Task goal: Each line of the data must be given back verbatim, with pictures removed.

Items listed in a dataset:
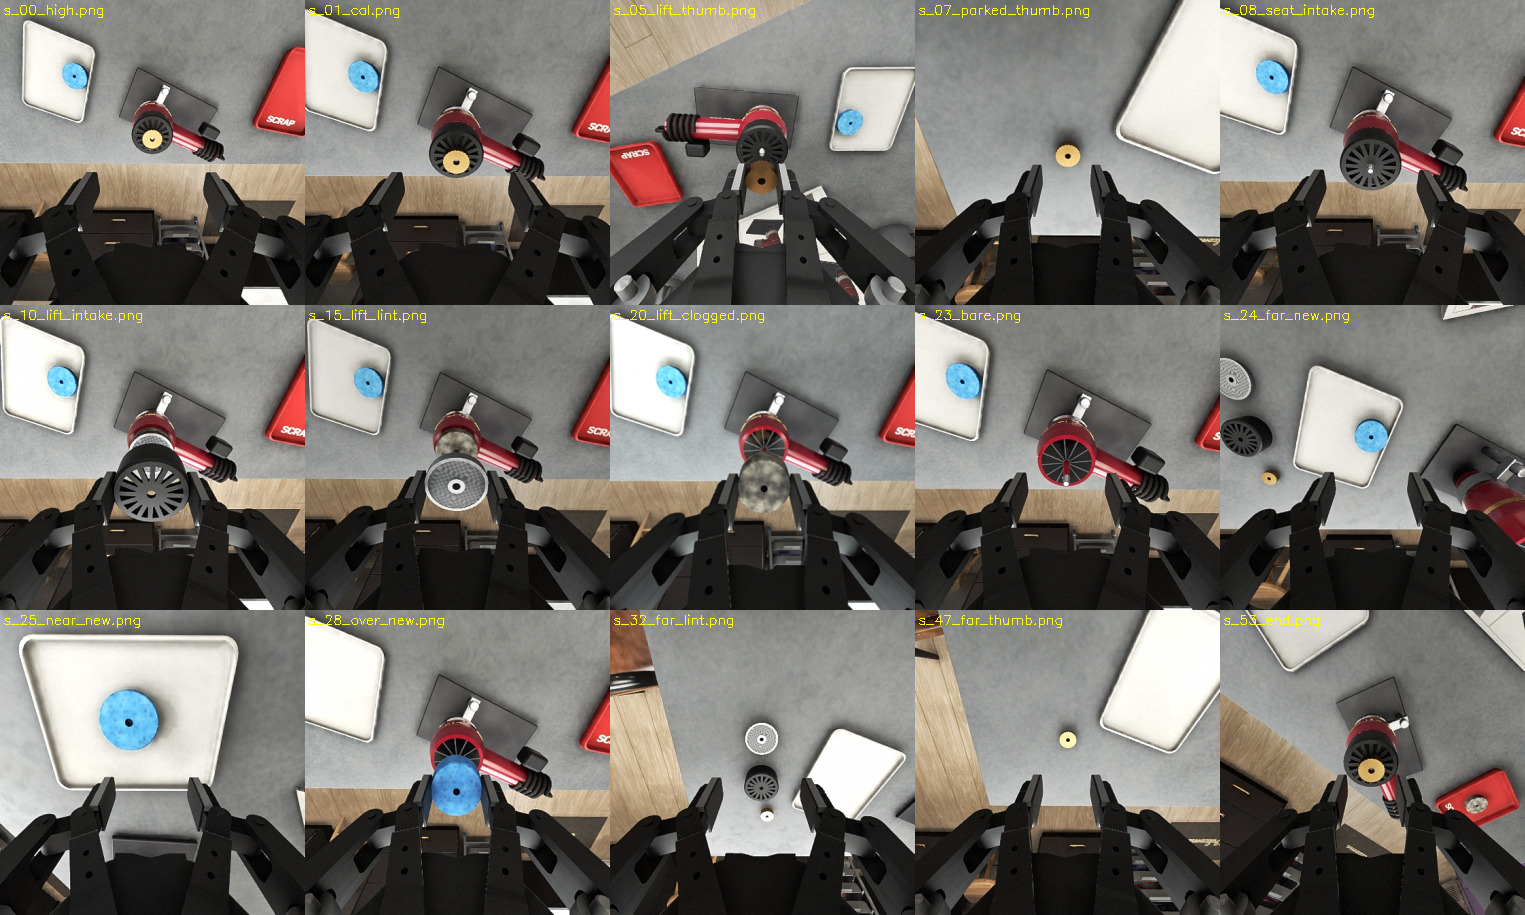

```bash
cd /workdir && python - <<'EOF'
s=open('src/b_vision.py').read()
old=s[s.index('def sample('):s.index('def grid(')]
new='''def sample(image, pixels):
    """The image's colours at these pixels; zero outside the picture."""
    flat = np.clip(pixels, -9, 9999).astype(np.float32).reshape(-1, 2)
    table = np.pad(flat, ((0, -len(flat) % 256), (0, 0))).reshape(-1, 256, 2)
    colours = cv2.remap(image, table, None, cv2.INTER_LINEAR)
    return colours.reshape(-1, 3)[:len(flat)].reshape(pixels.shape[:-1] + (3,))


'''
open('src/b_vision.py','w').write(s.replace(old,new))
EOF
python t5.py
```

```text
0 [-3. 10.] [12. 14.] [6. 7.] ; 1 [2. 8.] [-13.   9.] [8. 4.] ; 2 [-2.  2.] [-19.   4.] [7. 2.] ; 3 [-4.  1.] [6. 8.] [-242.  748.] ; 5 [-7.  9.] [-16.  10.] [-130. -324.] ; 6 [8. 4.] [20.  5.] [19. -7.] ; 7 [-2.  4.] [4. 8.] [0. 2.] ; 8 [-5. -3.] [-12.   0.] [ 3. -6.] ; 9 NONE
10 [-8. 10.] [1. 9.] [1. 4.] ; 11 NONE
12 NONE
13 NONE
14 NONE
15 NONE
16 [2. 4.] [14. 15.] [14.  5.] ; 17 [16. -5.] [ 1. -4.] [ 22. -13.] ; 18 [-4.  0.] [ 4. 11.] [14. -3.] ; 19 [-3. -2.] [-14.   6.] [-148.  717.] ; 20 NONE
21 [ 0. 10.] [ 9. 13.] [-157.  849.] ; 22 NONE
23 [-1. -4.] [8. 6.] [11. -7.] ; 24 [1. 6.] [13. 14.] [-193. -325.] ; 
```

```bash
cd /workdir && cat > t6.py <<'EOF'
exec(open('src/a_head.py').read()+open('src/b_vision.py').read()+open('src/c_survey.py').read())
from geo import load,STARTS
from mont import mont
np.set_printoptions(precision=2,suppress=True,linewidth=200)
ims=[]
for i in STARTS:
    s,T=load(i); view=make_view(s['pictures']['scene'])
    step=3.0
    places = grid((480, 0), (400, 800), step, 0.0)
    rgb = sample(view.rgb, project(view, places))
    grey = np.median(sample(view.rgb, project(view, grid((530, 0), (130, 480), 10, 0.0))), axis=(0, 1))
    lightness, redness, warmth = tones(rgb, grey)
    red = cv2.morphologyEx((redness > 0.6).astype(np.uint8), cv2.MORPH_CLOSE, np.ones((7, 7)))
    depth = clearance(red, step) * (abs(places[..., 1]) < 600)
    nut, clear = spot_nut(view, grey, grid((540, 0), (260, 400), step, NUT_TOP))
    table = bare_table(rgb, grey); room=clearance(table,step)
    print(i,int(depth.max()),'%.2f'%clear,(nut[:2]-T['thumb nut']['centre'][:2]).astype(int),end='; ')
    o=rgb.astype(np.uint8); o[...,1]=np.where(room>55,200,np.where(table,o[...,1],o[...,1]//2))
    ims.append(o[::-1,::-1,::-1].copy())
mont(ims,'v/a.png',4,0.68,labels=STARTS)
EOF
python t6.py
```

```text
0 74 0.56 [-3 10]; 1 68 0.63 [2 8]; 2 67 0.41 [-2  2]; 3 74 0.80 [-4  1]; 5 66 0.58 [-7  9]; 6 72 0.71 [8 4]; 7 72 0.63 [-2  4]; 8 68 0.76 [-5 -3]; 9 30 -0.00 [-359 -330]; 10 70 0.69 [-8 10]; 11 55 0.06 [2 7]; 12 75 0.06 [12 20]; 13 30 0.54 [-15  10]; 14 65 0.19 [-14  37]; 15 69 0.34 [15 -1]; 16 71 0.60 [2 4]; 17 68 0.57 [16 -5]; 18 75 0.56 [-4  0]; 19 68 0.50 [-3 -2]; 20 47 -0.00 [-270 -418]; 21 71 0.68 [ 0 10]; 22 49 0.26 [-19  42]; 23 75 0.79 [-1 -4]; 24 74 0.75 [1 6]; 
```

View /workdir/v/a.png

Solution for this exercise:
```bash
cd /workdir && python - <<'EOF'
s=open('src/b_vision.py').read()
old=s[s.index('def sample('):s.index('def grid(')]
new='''def sample(image, pixels):
    """The image's colours at these pixels; zero outside the picture."""
    flat = np.clip(pixels, -9, 9999).astype(np.float32).reshape(-1, 2)
    table = np.pad(flat, ((0, -len(flat) % 256), (0, 0))).reshape(-1, 256, 2)
    colours = cv2.remap(image, table, None, cv2.INTER_LINEAR)
    return colours.reshape(-1, 3)[:len(flat)].reshape(pixels.shape[:-1] + (3,))


'''
open('src/b_vision.py','w').write(s.replace(old,new))
EOF
python t5.py
```

```text
0 [-3. 10.] [12. 14.] [6. 7.] ; 1 [2. 8.] [-13.   9.] [8. 4.] ; 2 [-2.  2.] [-19.   4.] [7. 2.] ; 3 [-4.  1.] [6. 8.] [-242.  748.] ; 5 [-7.  9.] [-16.  10.] [-130. -324.] ; 6 [8. 4.] [20.  5.] [19. -7.] ; 7 [-2.  4.] [4. 8.] [0. 2.] ; 8 [-5. -3.] [-12.   0.] [ 3. -6.] ; 9 NONE
10 [-8. 10.] [1. 9.] [1. 4.] ; 11 NONE
12 NONE
13 NONE
14 NONE
15 NONE
16 [2. 4.] [14. 15.] [14.  5.] ; 17 [16. -5.] [ 1. -4.] [ 22. -13.] ; 18 [-4.  0.] [ 4. 11.] [14. -3.] ; 19 [-3. -2.] [-14.   6.] [-148.  717.] ; 20 NONE
21 [ 0. 10.] [ 9. 13.] [-157.  849.] ; 22 NONE
23 [-1. -4.] [8. 6.] [11. -7.] ; 24 [1. 6.] [13. 14.] [-193. -325.] ; 
```

```bash
cd /workdir && cat > t6.py <<'EOF'
exec(open('src/a_head.py').read()+open('src/b_vision.py').read()+open('src/c_survey.py').read())
from geo import load,STARTS
from mont import mont
np.set_printoptions(precision=2,suppress=True,linewidth=200)
ims=[]
for i in STARTS:
    s,T=load(i); view=make_view(s['pictures']['scene'])
    step=3.0
    places = grid((480, 0), (400, 800), step, 0.0)
    rgb = sample(view.rgb, project(view, places))
    grey = np.median(sample(view.rgb, project(view, grid((530, 0), (130, 480), 10, 0.0))), axis=(0, 1))
    lightness, redness, warmth = tones(rgb, grey)
    red = cv2.morphologyEx((redness > 0.6).astype(np.uint8), cv2.MORPH_CLOSE, np.ones((7, 7)))
    depth = clearance(red, step) * (abs(places[..., 1]) < 600)
    nut, clear = spot_nut(view, grey, grid((540, 0), (260, 400), step, NUT_TOP))
    table = bare_table(rgb, grey); room=clearance(table,step)
    print(i,int(depth.max()),'%.2f'%clear,(nut[:2]-T['thumb nut']['centre'][:2]).astype(int),end='; ')
    o=rgb.astype(np.uint8); o[...,1]=np.where(room>55,200,np.where(table,o[...,1],o[...,1]//2))
    ims.append(o[::-1,::-1,::-1].copy())
mont(ims,'v/a.png',4,0.68,labels=STARTS)
EOF
python t6.py
```

```text
0 74 0.56 [-3 10]; 1 68 0.63 [2 8]; 2 67 0.41 [-2  2]; 3 74 0.80 [-4  1]; 5 66 0.58 [-7  9]; 6 72 0.71 [8 4]; 7 72 0.63 [-2  4]; 8 68 0.76 [-5 -3]; 9 30 -0.00 [-359 -330]; 10 70 0.69 [-8 10]; 11 55 0.06 [2 7]; 12 75 0.06 [12 20]; 13 30 0.54 [-15  10]; 14 65 0.19 [-14  37]; 15 69 0.34 [15 -1]; 16 71 0.60 [2 4]; 17 68 0.57 [16 -5]; 18 75 0.56 [-4  0]; 19 68 0.50 [-3 -2]; 20 47 -0.00 [-270 -418]; 21 71 0.68 [ 0 10]; 22 49 0.26 [-19  42]; 23 75 0.79 [-1 -4]; 24 74 0.75 [1 6]; 
```

View /workdir/v/a.png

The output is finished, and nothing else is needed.